Research Outline

Data Companies - Overview

Goals

To provide an overview of data companies covering their functions and offerings, types and categories, capabilities, competitive landscape, and the regulatory environment the industry is subjected to in the US and UK.

Early Findings

  • According to Privacy International, the term "data companies" has evolved to connote companies that are in some way involved in the collection, processing, and distribution of data, such as data brokers, advertisers, marketers, web trackers, and other similar services.
  • Several forms of data exist along the commercial data supply chain.
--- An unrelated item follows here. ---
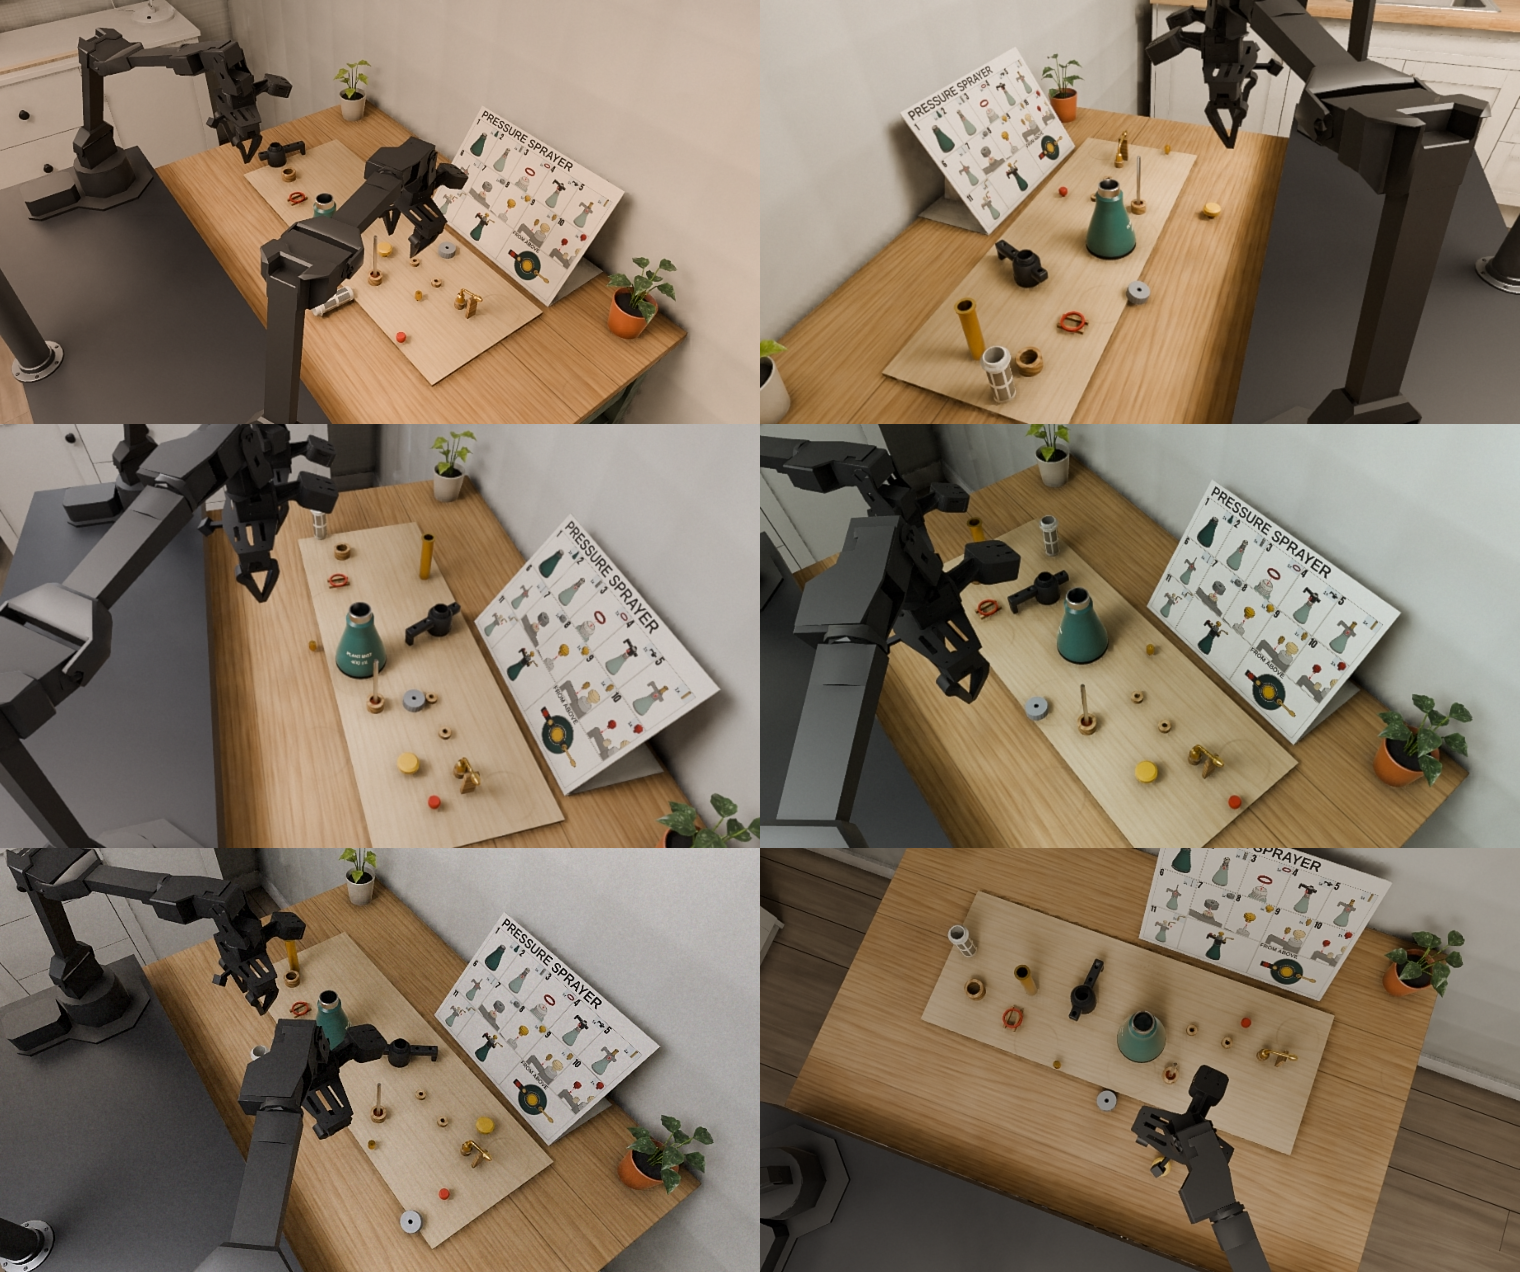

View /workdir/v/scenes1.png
Forbes groups data into 13 broad categories. They include big data, structured/unstructured data, time-stamped data, spatiotemporal data, open data, dark data, real-time data, genomics data, operational data, high-dimensional data, unverified data, and translytic data.
  • There are several regulations guiding the collection, processing, and distribution of data. In the UK, the General Data Protection Regulation (GDPR) was implemented in 2018 to modernize and harmonize data protection laws around the use of personal data or identifiable data by data companies.
  • However, there is no single principal data protection legislation in the United States as observable in the UK. Rather, several federal and state laws were created to protect the personal data of US citizens. The individual laws protect various types of data such as children's information, professional information, creatives, and communications.
  • Data companies operate in various niches which are sometimes intertwined with other segments of the industry. Some of the top data companies include IBM, which primarily stores, manages and analyze data; Micro Focus, which deals with large structured data and query; Teradata, which provides an analytic data platform, marketing, consulting services, and helps companies derive insights from data; SAP, which operates the largest enterprise application platform; and Google, which is regarded as the world's largest data processor.